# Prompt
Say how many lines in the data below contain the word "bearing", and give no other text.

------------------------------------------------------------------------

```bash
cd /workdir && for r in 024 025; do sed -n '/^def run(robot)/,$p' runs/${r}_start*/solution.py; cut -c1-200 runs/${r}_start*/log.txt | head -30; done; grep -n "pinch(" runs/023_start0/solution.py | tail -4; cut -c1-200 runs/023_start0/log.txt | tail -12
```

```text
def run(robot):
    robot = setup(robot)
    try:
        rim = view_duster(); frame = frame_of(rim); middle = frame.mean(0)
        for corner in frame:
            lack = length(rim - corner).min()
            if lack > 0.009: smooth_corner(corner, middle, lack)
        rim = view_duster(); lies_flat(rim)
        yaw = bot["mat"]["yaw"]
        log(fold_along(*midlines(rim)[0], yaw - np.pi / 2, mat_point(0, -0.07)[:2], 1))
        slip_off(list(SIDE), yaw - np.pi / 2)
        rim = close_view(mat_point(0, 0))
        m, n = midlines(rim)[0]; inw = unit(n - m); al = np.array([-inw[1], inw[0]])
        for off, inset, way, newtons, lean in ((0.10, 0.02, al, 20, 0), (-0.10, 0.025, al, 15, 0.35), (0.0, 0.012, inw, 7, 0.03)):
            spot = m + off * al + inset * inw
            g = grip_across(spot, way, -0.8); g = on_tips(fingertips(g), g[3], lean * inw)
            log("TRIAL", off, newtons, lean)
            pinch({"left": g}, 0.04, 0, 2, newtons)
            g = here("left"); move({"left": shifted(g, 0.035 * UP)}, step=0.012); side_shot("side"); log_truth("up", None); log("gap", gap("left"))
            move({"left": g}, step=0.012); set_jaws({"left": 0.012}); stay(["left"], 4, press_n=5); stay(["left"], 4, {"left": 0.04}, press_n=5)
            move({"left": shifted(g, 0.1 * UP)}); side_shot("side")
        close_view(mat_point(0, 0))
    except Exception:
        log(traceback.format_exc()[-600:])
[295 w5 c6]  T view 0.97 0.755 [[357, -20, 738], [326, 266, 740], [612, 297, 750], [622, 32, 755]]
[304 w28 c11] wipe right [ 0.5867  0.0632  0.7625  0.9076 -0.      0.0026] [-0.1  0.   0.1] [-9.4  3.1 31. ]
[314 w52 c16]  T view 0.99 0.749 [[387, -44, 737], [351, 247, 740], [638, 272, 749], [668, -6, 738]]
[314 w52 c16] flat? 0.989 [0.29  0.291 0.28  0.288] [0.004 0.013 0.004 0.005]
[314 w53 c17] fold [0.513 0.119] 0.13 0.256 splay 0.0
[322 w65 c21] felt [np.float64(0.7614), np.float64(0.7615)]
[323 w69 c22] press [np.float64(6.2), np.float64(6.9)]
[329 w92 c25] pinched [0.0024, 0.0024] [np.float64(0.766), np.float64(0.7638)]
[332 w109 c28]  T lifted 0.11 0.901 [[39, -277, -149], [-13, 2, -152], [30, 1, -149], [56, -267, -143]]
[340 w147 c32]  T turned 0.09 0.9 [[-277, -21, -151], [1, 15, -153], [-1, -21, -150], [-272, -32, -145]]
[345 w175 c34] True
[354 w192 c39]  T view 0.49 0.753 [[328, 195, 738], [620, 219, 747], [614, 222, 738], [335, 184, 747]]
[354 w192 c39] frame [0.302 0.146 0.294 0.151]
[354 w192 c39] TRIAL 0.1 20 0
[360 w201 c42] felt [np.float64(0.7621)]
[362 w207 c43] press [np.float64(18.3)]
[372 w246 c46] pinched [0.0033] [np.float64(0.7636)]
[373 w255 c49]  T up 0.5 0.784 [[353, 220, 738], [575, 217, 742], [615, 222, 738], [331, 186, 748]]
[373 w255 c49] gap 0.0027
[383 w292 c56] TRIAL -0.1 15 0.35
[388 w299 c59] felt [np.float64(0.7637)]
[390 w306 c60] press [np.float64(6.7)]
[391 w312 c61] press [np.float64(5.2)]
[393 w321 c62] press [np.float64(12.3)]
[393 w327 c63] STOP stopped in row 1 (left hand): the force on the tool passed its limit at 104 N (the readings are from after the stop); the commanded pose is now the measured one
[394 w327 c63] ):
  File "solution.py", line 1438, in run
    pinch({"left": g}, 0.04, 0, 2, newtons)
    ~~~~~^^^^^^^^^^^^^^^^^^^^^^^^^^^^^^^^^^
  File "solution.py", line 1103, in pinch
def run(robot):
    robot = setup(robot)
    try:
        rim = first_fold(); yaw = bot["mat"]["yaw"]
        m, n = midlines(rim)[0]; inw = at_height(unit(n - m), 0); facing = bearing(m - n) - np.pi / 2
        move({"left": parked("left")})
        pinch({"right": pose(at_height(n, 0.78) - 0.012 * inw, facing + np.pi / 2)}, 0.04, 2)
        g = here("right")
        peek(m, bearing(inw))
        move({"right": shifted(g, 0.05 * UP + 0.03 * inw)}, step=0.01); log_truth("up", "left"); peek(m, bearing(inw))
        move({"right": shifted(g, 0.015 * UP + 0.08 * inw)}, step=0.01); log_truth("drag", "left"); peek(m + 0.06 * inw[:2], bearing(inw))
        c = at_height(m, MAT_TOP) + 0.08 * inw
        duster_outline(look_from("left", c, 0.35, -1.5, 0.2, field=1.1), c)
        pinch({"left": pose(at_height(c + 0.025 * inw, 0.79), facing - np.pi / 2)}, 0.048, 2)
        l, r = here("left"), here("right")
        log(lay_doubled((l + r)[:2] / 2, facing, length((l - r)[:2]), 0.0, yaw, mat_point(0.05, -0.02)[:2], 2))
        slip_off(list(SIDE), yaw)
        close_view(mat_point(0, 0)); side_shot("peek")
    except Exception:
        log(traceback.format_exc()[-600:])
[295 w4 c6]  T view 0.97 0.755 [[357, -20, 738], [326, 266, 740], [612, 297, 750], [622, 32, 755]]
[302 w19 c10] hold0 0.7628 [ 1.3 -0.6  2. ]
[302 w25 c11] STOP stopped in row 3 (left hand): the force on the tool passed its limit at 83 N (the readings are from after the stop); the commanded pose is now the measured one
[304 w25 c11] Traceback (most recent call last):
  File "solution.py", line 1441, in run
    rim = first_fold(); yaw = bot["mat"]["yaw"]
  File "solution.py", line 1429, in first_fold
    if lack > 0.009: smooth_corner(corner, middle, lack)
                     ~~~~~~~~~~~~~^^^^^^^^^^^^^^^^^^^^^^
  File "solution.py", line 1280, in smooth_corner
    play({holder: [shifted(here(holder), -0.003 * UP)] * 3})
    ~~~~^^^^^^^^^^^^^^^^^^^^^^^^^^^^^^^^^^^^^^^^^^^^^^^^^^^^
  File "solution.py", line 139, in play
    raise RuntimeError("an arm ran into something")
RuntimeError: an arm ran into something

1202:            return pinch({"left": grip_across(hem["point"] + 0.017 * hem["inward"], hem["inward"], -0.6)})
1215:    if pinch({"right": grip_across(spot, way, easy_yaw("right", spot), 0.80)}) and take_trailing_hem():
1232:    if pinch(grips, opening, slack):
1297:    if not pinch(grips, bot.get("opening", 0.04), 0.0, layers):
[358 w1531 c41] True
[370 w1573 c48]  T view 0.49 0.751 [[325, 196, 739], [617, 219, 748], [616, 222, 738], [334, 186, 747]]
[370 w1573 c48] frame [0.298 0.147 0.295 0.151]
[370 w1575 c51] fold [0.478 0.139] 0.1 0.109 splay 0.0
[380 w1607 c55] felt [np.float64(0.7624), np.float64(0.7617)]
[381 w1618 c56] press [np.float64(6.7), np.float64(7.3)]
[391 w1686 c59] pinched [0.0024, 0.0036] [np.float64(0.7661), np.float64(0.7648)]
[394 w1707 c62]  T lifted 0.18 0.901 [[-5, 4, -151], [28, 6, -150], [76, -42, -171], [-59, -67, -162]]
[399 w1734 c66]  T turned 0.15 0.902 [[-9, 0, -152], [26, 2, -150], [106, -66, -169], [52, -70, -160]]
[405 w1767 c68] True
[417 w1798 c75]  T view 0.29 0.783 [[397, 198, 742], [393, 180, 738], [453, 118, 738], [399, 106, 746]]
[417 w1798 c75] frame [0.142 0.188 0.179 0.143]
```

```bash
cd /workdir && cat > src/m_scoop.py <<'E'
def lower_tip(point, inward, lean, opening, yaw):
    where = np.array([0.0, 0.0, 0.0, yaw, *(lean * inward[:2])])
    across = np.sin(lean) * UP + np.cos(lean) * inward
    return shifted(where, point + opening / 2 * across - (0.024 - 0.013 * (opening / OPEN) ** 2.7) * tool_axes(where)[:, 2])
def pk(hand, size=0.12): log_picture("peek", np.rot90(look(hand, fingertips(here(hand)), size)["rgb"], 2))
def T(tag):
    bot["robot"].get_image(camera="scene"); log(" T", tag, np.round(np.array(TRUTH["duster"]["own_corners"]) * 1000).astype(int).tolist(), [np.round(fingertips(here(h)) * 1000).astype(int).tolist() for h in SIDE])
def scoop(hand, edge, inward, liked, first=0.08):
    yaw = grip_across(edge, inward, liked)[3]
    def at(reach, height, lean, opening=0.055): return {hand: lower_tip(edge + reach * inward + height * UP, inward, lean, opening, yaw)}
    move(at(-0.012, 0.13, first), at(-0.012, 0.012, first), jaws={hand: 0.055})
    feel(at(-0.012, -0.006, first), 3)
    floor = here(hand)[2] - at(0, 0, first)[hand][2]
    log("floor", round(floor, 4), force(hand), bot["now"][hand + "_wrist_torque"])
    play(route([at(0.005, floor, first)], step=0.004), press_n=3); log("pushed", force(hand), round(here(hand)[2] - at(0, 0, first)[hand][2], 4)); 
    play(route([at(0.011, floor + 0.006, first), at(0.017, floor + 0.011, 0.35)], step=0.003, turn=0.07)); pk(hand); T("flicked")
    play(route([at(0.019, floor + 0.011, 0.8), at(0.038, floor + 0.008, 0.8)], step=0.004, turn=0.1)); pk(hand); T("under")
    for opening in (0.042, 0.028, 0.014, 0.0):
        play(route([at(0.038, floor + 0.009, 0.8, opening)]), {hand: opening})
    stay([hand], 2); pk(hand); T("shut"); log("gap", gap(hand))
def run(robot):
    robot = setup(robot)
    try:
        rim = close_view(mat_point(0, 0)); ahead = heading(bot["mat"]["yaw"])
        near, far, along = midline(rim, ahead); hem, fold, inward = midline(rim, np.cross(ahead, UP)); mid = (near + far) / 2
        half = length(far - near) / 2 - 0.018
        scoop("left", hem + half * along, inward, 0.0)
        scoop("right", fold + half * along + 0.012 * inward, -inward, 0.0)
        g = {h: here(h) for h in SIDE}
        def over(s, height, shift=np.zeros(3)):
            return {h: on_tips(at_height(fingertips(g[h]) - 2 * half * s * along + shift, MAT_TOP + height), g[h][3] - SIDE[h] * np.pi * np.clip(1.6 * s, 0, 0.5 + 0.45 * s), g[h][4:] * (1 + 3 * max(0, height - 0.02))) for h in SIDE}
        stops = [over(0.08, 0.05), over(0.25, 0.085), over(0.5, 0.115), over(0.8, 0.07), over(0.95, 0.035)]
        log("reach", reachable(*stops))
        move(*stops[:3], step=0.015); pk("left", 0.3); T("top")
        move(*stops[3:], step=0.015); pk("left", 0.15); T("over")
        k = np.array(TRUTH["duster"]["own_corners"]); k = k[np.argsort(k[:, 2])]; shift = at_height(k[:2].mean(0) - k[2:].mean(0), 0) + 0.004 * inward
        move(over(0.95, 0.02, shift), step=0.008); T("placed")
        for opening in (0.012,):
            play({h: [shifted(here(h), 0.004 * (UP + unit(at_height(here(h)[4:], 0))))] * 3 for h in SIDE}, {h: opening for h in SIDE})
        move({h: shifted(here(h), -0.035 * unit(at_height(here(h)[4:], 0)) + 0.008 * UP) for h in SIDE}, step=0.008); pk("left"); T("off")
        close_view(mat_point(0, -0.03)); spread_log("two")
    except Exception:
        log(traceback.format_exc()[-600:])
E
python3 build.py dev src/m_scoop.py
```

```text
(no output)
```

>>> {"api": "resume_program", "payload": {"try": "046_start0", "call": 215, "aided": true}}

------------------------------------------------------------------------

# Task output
4